Bogey. Portrait by E. Smyth. That's not bad going - getting Bogey and Bacall into a review of Silkwood, and we're only two paragraphs in....
Yeah, Silkwood. Where was I? I hadn’t realized Cher was in it at all, let alone the fact that she was nominated for Oscars and BAFTAs and stuff, and actually won a Golden Globe for her performance. I thought her first major film role was Mask, which was a gobsmacking movie. I was going through my biker phase at the time, so any movie about bikers was pretty well guaranteed to get my attention, and I really liked the portrayal of bikers as human beings, not just stereotypical bad guys. I didn’t think she was that good in this, though. She was OK, but I wouldn’t have marked this as one of the great performances of 1983. Not that 1983 was a vintage year, or anything, but this really wasn’t anything to get excited about.
Kurt Russell plays Kurt Russell, as always
I’m finding it really hard to stick to the subject here, just like I found it hard to stick to the movie. I kept on going out and making coffee or finding a biscuit, or suddenly remembering that I had to make a phone call.
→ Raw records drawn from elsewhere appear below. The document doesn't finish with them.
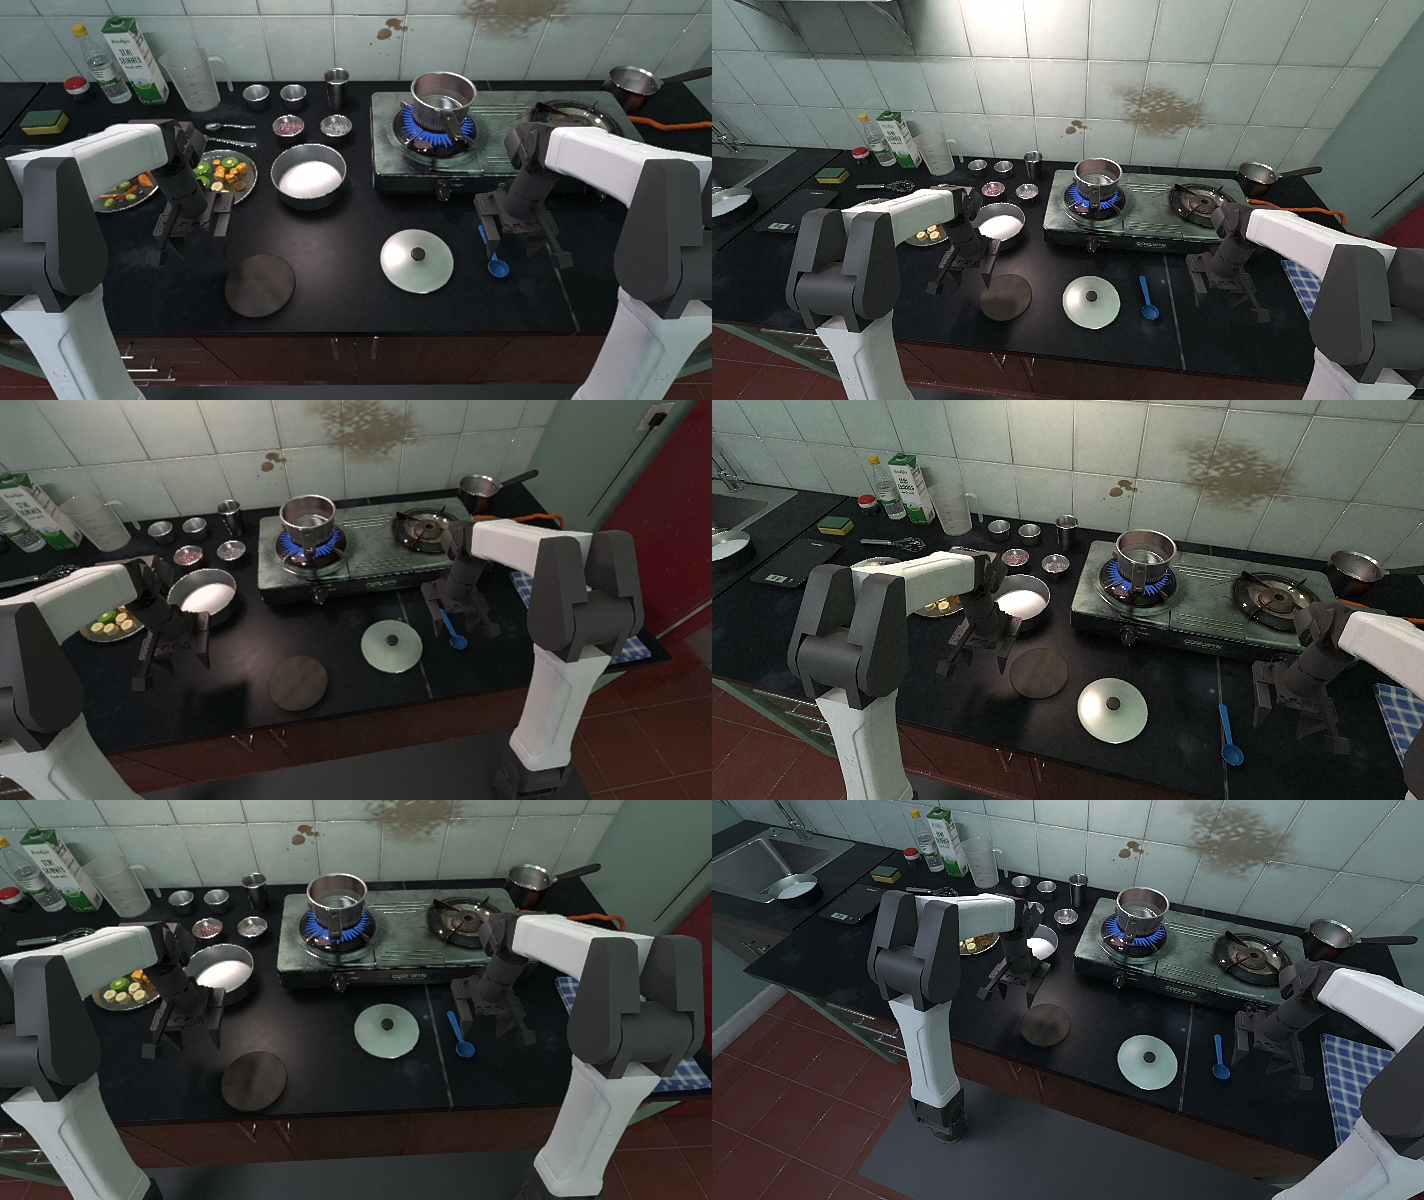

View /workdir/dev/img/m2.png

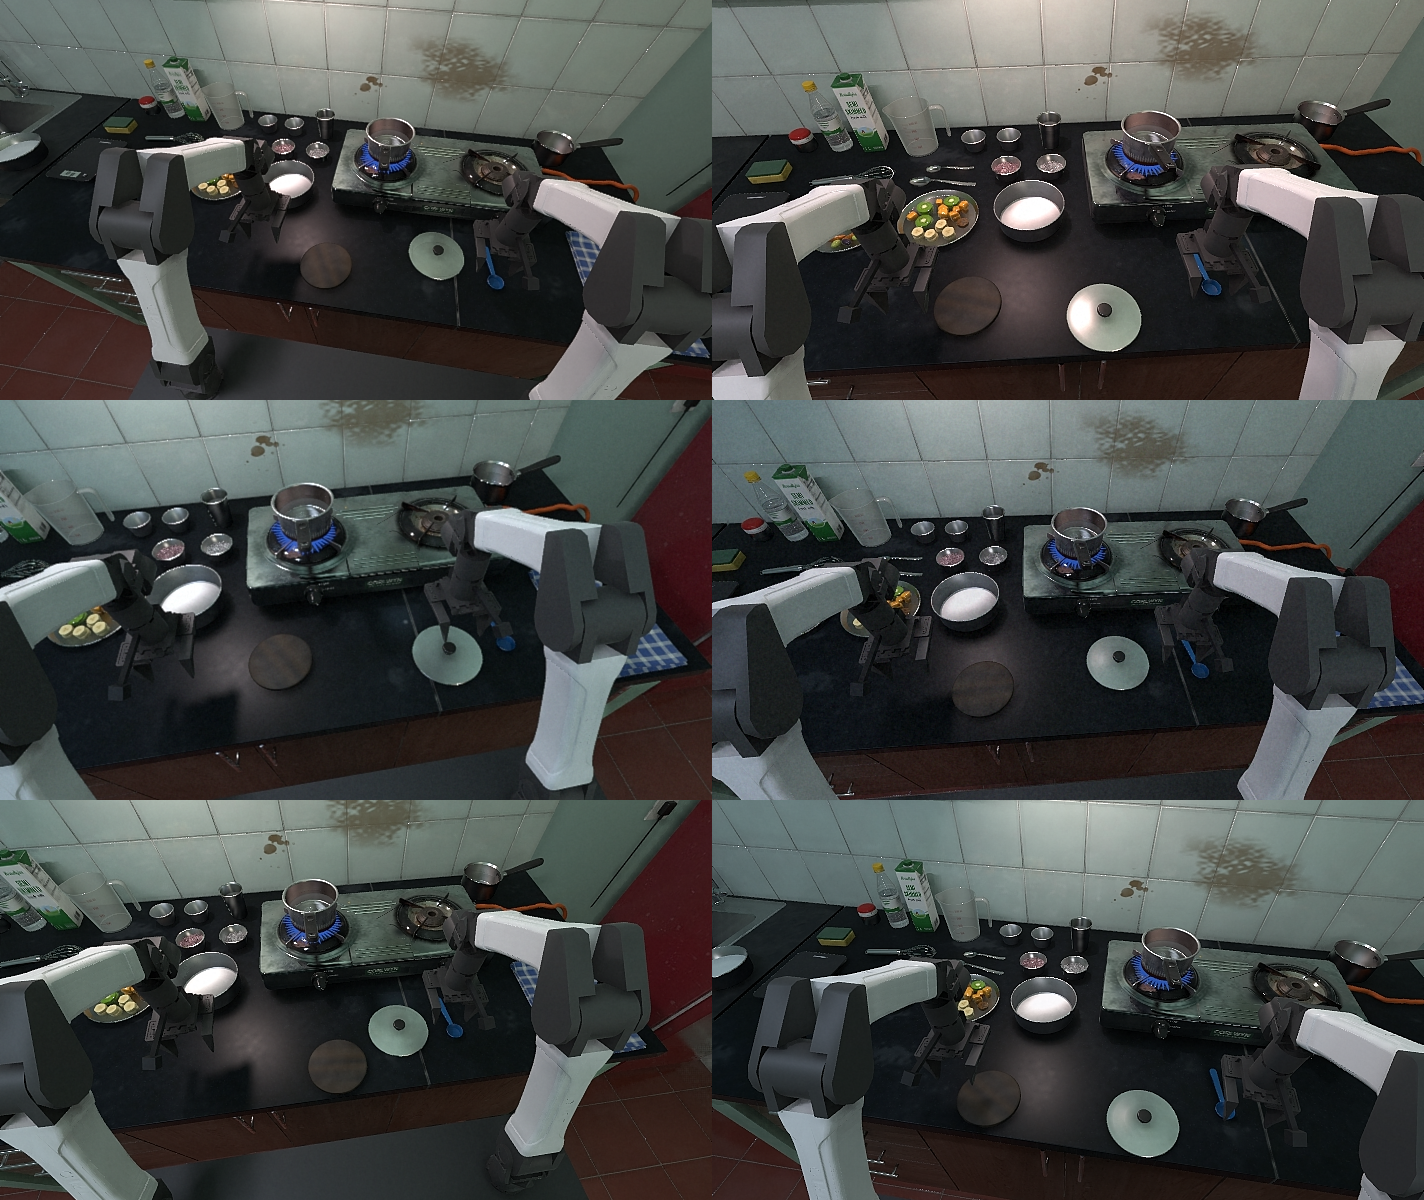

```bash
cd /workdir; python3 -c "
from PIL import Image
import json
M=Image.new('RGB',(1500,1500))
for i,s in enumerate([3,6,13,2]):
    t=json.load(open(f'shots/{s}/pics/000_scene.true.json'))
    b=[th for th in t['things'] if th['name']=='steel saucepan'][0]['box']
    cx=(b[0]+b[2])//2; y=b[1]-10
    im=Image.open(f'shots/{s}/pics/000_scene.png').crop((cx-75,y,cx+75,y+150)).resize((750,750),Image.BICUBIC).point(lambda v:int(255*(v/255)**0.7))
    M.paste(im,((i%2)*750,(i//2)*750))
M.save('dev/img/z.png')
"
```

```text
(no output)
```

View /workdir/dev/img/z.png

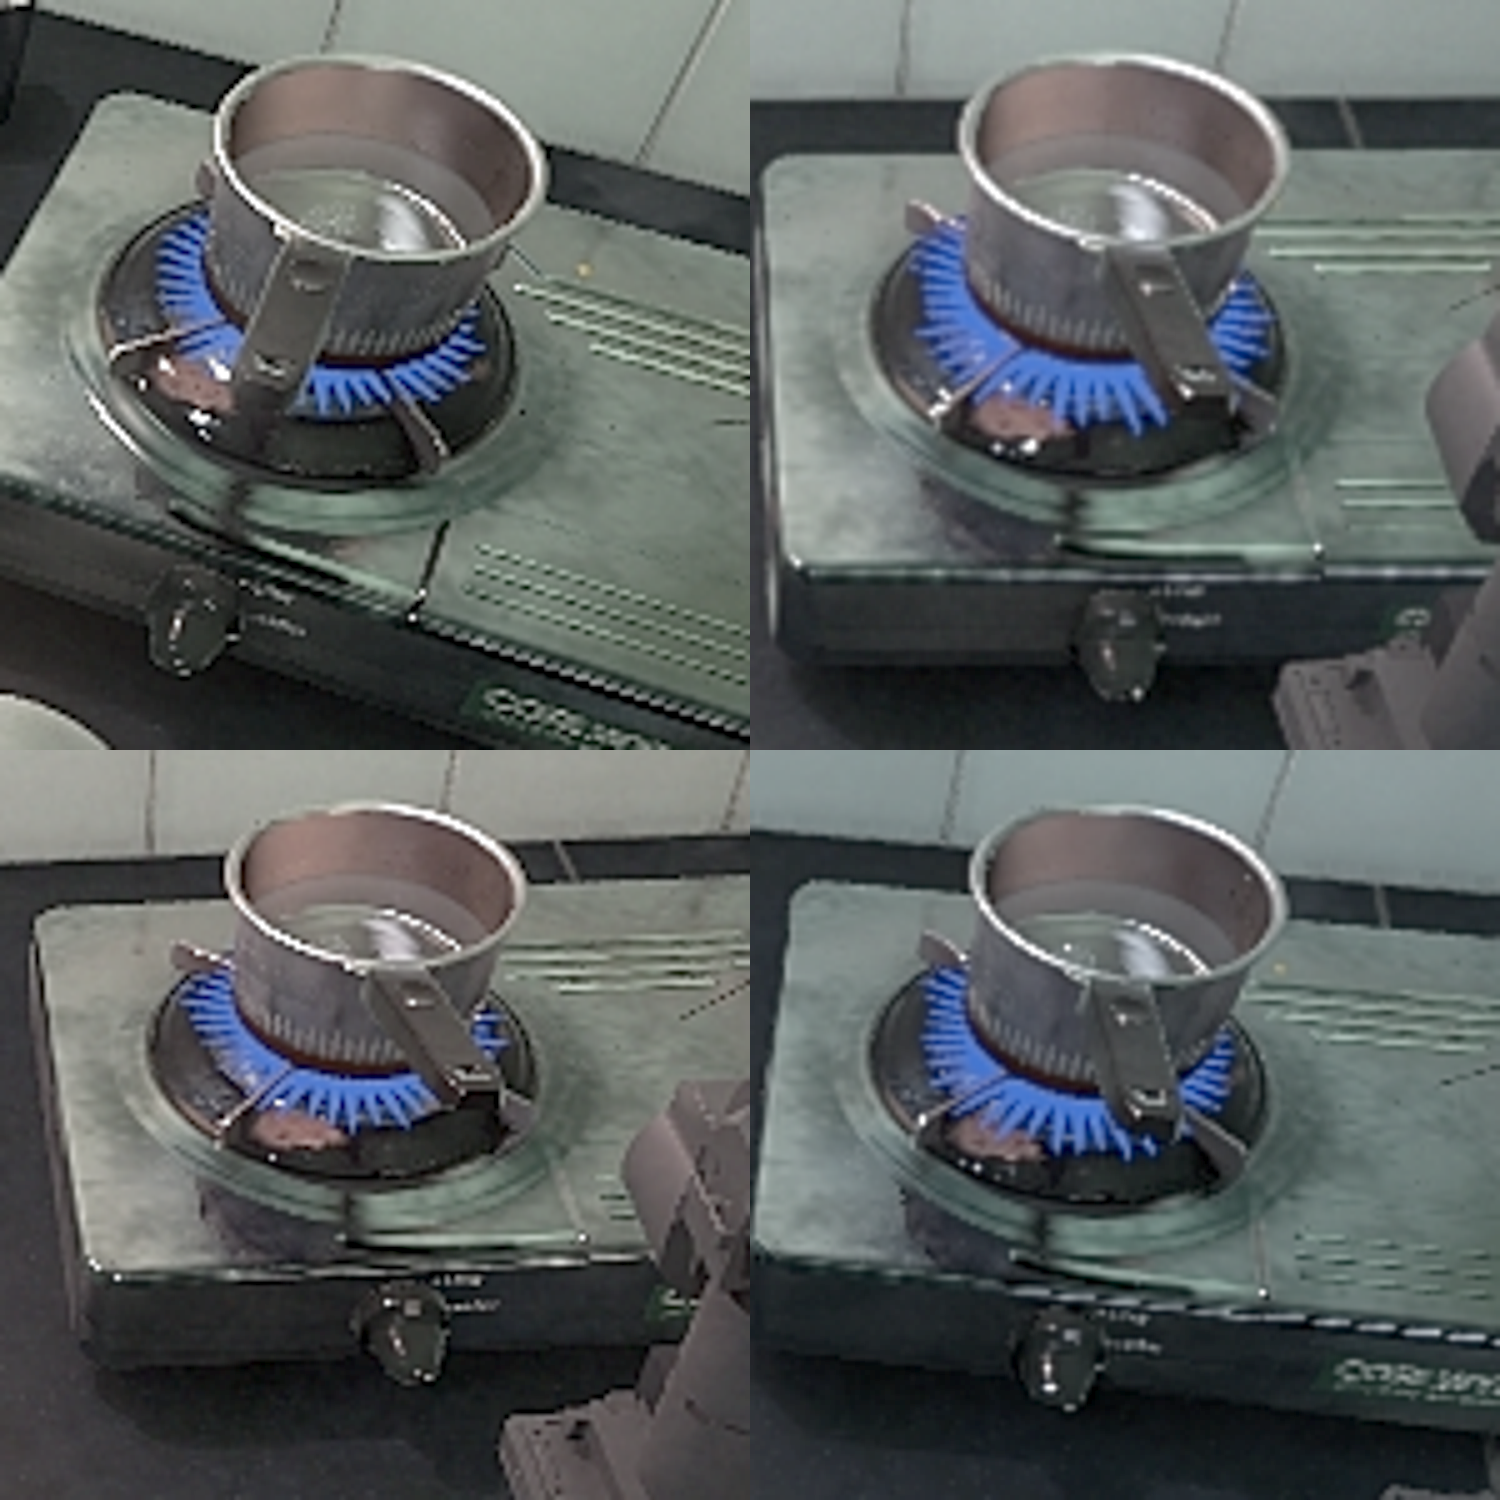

Frankly, the movie just didn’t grab me. It was slow, and I wanted it to be far more like The Insider. Now that was a punchy movie. Silkwood just left me feeling like I didn’t really care. We’re talking true stories about plutonium here, folks, and I’m not caring that big companies are screwing around with it? That can’t be right. The whole sub-plot about Karen’s relationship with her boyfriend was tedious, and the film was far more focused on her attempts to organize a union than on the fact that the safety procedures were slipshod and frequently bypassed. Let’s face it, Karen Silkwood wasn’t exactly Jimmy Hoffa or Arthur Scargill when it comes to exciting, larger than life personalities in the union world. (Ah, bring on The Comic Strip presents… The Strike! That was a lot of fun.)
And the end was just limp. She died, and nobody knows exactly why. Not the writers, and not the viewer. That could have made a great start to the movie, though. Throw in some mystery, some confusion, a bit of conspiracy, and then take us on a journey to show how we got here. Then everything would have dark, ambiguous overtones, and it would have been a very different movie.
I reckon it was a successful film only because it dared to tackle the subject it did, and not because it’s actually a good film. Meryl Streep was actually pretty good, though. But not good enough to make me re-watch Kramer vs Kramer or Out of Africa.